Singles from Covers Edition
- "I Wanna Dance With Somebody" Released: 25 October 2024; "So Hot You're Hurting My Feelings" Released: 22 November 2024;

= Gary (album) =

Gary is the fifth studio album by the English indie pop band Blossoms. It was released on 20 September 2024 through ODD SK Recordings. The album was supported by the singles "What Can I Say After I'm Sorry?", "Gary", "Perfect Me" and "I Like Your Look". The album and title track were named after a fibreglass gorilla statue of the same name, which was stolen from a garden centre in Lanarkshire, Scotland in 2023.

It debuted atop the UK Albums Chart, becoming the band's fourth UK number-one album, with 21,884 copies sold in its first week in the UK. The album also debuted atop the UK's Vinyl Albums Chart and Record Store Chart, and was noted for having 86% of its total debut sales coming from physical formats.

Professional ratings
Review scores
| Source | Rating |
| Clash | 8/10 |
| Dork | Star |
| Rolling Stone | Star |

==Background==
For this album, the band decided to record the album live, as opposed to rehearsing in the studio and recording bit-by-bit, as the band felt like they were finally good enough to do so.
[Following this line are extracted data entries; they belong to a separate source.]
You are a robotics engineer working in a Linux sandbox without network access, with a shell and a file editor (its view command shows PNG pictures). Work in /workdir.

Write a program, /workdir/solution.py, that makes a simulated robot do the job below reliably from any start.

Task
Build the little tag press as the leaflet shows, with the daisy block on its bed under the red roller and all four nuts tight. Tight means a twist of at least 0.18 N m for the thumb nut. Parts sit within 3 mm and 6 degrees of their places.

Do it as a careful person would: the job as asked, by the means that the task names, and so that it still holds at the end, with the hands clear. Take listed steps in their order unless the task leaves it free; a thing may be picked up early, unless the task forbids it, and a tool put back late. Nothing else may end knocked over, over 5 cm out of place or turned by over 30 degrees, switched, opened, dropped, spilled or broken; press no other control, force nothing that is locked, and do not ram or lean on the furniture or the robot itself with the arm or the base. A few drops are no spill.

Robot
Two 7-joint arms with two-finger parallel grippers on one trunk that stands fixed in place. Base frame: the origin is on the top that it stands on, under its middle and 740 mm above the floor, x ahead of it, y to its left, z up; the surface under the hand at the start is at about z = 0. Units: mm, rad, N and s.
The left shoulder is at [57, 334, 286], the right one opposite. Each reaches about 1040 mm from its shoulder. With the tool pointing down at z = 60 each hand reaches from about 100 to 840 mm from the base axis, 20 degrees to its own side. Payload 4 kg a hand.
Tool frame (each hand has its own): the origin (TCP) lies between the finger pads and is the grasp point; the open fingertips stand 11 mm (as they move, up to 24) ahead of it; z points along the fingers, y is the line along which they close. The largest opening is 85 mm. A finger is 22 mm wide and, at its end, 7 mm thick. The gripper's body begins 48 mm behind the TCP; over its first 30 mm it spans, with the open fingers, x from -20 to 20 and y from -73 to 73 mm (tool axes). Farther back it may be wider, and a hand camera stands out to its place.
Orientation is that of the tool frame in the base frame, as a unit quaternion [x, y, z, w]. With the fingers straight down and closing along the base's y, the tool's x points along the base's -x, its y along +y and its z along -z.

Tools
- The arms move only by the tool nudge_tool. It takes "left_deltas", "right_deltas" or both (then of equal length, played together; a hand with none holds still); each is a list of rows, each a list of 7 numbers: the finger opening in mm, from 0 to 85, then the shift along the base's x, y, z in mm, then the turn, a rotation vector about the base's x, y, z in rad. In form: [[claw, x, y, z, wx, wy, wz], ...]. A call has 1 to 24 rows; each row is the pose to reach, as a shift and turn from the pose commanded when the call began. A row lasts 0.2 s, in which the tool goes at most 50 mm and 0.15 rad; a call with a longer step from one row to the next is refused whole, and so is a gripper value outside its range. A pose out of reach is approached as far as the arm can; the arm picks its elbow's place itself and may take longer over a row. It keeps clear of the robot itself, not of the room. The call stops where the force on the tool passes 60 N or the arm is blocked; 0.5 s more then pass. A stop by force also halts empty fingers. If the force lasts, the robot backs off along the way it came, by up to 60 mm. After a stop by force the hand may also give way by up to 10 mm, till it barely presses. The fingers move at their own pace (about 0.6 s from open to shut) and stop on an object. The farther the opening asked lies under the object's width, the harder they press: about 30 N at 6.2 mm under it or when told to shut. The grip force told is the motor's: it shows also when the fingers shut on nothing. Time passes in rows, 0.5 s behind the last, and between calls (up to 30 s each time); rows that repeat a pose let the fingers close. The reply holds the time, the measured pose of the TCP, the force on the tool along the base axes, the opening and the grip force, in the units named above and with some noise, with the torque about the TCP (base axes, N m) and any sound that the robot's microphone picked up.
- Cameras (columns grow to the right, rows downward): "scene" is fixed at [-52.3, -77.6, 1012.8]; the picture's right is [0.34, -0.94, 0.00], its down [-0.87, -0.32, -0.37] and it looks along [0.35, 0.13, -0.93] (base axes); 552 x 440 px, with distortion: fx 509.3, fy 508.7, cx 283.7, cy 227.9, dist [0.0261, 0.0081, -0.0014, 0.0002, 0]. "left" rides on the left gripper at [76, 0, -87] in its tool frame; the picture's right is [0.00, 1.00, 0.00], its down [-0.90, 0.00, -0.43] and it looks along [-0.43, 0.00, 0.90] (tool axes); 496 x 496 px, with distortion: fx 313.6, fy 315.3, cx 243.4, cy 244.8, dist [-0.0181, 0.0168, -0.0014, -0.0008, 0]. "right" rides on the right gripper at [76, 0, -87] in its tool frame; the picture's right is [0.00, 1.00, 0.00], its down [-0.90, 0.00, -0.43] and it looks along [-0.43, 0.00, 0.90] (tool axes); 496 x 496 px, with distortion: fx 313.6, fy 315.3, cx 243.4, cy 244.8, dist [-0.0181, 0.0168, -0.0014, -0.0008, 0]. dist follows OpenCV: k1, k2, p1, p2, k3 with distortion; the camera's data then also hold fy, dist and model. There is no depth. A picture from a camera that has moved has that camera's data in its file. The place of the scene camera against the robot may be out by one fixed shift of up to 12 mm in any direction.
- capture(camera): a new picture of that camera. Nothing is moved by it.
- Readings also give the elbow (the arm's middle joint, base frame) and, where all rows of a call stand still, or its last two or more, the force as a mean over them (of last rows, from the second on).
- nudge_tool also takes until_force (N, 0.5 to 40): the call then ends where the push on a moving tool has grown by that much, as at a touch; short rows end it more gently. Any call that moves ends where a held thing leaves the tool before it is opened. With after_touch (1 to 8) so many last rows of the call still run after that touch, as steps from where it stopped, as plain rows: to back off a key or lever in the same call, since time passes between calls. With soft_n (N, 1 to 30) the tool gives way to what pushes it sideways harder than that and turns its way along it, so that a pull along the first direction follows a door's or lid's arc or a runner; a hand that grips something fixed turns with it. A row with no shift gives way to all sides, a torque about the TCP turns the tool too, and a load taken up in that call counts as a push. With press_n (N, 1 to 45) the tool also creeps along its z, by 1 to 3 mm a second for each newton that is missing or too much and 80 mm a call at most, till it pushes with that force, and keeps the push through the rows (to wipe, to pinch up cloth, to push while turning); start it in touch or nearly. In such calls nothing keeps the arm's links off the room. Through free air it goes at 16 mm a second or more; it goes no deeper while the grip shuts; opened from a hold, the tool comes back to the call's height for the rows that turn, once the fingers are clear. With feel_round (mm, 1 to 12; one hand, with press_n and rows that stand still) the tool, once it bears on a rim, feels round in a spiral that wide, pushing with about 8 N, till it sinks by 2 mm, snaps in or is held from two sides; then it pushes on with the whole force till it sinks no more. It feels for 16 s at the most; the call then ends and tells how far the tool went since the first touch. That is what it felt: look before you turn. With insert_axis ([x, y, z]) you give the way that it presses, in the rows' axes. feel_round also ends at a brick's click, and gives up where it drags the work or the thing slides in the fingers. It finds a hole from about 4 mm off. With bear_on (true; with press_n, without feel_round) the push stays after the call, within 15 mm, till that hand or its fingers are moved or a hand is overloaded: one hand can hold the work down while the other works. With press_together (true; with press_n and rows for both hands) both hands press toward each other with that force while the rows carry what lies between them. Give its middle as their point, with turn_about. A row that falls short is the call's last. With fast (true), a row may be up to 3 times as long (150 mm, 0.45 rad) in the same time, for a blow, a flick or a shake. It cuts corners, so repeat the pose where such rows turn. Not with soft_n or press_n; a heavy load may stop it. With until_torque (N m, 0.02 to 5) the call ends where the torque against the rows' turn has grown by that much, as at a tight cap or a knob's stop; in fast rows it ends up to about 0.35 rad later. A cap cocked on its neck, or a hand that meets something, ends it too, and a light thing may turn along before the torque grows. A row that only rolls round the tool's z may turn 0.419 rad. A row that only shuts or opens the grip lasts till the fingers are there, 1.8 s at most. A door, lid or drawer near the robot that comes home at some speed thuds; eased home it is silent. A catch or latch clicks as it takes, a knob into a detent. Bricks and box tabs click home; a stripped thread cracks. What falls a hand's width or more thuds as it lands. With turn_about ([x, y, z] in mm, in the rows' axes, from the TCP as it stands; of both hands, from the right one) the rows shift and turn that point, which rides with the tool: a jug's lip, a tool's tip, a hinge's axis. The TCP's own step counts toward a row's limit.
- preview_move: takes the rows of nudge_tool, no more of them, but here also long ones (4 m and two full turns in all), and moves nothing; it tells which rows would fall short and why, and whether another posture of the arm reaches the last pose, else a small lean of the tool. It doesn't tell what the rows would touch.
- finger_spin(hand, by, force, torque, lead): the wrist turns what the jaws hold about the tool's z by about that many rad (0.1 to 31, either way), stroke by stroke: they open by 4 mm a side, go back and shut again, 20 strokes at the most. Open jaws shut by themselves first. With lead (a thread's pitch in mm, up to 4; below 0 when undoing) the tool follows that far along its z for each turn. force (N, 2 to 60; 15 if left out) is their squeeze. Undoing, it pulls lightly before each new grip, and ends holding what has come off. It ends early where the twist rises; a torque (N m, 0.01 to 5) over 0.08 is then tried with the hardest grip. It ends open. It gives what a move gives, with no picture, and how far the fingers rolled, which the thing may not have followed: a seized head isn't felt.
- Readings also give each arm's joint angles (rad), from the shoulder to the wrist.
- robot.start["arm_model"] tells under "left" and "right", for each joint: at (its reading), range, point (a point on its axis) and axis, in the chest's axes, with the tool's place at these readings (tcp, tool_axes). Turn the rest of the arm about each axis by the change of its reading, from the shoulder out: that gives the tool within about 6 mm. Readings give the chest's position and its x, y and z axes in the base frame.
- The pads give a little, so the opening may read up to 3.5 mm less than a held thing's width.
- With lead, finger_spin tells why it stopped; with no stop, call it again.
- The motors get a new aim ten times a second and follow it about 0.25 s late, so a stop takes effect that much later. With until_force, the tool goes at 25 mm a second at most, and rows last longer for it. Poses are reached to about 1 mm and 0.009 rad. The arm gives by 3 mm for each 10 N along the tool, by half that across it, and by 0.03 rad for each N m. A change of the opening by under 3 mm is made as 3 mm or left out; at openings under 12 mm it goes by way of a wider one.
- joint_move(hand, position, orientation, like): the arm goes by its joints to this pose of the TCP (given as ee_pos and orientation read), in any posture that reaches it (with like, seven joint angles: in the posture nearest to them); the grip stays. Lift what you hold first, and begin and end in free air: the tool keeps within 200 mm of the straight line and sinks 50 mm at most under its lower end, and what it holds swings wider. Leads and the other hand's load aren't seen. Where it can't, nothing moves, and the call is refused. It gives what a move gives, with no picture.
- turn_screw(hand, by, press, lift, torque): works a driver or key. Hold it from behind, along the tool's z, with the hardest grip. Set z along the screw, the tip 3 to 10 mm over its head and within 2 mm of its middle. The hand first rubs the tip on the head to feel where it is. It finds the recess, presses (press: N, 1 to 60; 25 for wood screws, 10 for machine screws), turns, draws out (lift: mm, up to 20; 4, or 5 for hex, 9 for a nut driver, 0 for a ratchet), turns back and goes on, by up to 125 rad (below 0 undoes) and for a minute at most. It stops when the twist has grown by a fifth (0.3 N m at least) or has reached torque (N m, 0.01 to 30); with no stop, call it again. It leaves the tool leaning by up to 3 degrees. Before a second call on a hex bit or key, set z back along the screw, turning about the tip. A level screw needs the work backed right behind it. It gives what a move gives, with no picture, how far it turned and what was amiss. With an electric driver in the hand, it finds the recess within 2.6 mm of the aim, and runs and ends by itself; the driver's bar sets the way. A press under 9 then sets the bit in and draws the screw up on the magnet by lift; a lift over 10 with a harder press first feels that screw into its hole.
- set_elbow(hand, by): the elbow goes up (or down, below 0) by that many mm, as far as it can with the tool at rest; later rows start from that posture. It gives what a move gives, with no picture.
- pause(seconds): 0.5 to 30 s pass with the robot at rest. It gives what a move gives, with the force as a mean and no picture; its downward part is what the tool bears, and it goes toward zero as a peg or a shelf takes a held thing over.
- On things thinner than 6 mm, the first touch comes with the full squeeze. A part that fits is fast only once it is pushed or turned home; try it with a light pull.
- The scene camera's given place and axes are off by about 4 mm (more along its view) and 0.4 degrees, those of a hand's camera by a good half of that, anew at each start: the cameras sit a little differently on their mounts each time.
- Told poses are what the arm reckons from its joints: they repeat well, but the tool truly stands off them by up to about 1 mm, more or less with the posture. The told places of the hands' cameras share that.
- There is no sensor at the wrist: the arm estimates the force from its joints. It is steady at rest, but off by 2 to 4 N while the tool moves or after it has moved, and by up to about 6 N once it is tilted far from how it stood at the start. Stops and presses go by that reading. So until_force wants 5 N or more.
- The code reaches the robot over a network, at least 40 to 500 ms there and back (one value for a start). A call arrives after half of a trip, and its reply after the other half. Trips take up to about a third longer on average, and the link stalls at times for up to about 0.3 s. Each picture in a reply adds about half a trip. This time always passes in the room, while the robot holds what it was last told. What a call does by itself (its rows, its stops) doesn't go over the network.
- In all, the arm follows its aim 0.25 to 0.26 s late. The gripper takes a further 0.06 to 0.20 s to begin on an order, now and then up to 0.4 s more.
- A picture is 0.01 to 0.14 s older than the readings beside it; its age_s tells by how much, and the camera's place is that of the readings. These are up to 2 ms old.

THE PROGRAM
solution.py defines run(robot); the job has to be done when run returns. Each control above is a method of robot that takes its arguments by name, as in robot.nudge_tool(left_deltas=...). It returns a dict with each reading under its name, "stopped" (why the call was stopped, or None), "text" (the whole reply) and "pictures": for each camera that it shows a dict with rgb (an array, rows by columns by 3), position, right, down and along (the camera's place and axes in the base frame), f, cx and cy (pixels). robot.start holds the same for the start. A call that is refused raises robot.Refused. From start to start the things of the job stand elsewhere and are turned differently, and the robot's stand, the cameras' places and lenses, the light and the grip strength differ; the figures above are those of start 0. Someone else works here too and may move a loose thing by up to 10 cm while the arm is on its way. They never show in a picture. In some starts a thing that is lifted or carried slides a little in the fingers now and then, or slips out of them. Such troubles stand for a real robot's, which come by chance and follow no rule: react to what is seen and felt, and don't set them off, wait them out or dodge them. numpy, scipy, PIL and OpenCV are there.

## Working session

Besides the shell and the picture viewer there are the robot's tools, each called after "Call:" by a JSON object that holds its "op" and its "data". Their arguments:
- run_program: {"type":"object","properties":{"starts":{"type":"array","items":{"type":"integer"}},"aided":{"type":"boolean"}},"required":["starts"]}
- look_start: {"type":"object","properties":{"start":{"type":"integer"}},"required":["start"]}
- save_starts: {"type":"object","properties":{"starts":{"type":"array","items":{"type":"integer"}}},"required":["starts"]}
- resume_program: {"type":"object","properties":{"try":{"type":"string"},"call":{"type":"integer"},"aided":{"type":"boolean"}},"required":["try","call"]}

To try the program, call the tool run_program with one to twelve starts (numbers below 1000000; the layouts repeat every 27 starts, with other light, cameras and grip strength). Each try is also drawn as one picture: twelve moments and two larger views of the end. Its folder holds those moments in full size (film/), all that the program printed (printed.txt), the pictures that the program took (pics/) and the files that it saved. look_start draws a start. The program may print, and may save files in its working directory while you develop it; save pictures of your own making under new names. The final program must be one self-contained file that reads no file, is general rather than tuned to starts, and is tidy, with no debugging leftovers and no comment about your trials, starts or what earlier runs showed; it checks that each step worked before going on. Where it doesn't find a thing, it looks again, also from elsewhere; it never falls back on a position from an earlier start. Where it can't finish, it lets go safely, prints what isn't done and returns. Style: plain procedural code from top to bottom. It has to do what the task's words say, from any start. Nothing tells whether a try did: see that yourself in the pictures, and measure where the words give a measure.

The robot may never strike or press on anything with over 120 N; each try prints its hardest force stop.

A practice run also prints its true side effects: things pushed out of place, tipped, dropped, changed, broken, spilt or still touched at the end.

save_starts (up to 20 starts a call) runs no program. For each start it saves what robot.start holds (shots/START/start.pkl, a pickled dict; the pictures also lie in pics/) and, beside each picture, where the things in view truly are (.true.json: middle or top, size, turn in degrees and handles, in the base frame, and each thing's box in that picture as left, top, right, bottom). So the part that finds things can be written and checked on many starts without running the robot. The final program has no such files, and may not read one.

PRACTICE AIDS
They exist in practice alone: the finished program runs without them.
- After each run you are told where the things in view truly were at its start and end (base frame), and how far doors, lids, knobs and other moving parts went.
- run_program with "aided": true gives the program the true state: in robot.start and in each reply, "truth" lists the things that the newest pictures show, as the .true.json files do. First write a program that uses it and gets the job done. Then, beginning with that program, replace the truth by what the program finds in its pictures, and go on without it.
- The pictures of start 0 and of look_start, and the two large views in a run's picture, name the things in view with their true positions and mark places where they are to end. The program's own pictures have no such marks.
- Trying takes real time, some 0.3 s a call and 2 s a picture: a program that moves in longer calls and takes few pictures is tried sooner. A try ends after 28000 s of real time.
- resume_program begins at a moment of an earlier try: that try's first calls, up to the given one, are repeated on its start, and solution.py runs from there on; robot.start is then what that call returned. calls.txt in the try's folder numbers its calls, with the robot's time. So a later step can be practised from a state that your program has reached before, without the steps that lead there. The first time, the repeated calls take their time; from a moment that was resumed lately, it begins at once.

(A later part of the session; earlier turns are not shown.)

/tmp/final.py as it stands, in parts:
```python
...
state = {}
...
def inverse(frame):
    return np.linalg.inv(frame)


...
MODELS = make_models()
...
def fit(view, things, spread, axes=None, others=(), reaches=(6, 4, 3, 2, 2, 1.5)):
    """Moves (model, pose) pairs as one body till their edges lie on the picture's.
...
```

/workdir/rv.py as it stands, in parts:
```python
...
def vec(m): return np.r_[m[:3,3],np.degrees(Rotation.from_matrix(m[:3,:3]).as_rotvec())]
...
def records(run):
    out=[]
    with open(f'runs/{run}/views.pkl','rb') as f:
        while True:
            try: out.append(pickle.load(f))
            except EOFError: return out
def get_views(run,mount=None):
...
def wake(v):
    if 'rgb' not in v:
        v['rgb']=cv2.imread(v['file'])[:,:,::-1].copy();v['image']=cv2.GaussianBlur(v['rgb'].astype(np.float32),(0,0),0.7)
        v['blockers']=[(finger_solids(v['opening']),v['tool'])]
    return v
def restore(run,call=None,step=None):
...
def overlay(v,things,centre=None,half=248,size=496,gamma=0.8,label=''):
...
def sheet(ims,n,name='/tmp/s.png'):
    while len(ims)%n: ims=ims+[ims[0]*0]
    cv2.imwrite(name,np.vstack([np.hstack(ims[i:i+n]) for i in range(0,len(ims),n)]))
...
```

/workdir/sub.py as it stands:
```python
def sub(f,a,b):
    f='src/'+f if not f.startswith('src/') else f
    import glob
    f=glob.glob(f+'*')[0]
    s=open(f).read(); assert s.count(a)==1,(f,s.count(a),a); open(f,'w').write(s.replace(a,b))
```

The writing process was also different, with half of the songs being more collaborative, as opposed to Tom Ogden writing the songs himself before bringing them to the band.

While the majority of the album was produced by James Skelly of The Coral, this was the first Blossoms album to feature another producer, with Josh-Lloyd Watson from Jungle producing the tracks "What Can I Say After I'm Sorry" and "Nightclub".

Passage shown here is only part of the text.